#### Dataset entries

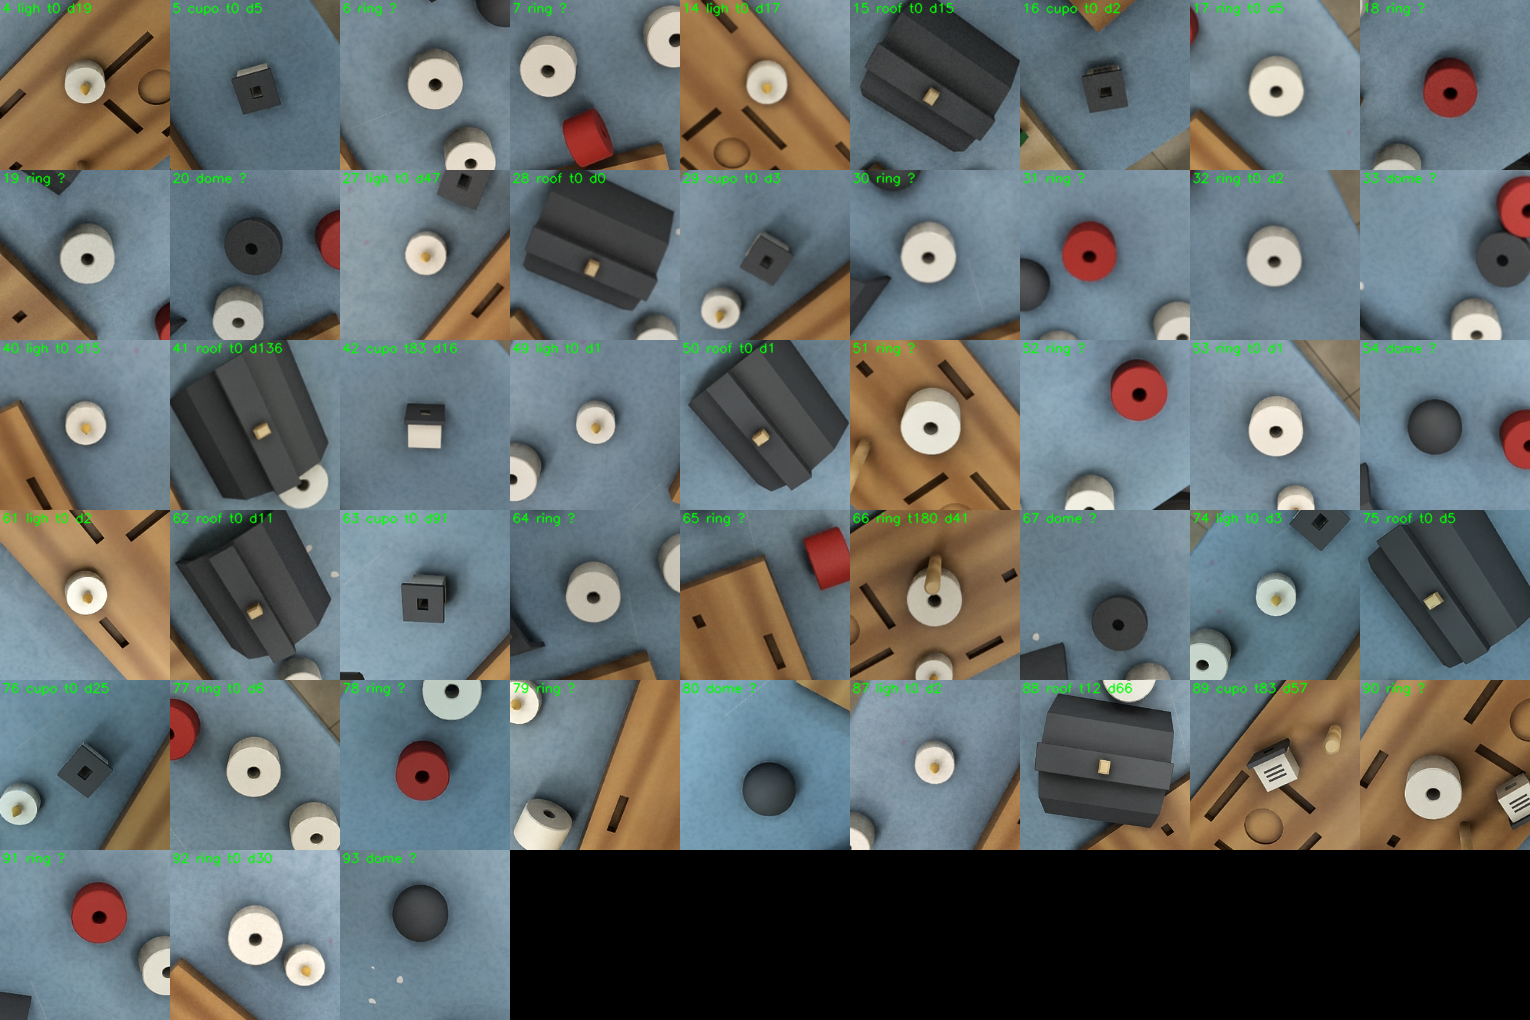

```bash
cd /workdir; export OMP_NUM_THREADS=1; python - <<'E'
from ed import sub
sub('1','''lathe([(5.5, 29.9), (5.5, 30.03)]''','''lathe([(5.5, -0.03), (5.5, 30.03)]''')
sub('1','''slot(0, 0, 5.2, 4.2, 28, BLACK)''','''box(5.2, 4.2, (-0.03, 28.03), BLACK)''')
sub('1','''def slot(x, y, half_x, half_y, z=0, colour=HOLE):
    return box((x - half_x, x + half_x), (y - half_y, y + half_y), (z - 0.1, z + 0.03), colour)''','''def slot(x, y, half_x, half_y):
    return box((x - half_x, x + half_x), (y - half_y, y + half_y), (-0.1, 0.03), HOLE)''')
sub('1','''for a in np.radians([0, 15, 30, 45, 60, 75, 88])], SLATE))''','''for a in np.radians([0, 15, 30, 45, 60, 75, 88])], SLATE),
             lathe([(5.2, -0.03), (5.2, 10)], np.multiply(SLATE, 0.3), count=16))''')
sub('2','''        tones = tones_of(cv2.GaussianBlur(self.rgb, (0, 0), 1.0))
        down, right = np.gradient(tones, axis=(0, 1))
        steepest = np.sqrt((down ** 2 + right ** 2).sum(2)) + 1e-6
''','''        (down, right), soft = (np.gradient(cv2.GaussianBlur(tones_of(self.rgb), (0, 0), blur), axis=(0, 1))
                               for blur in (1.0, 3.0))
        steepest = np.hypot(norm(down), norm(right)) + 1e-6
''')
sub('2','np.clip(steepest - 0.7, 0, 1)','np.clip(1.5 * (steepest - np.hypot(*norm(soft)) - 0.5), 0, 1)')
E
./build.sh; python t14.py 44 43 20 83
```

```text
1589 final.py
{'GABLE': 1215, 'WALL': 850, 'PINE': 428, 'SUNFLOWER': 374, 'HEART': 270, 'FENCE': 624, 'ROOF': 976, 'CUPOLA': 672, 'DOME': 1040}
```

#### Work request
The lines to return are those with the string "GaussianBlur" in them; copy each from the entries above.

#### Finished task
sub('2','''        tones = tones_of(cv2.GaussianBlur(self.rgb, (0, 0), 1.0))
''','''        (down, right), soft = (np.gradient(cv2.GaussianBlur(tones_of(self.rgb), (0, 0), blur), axis=(0, 1))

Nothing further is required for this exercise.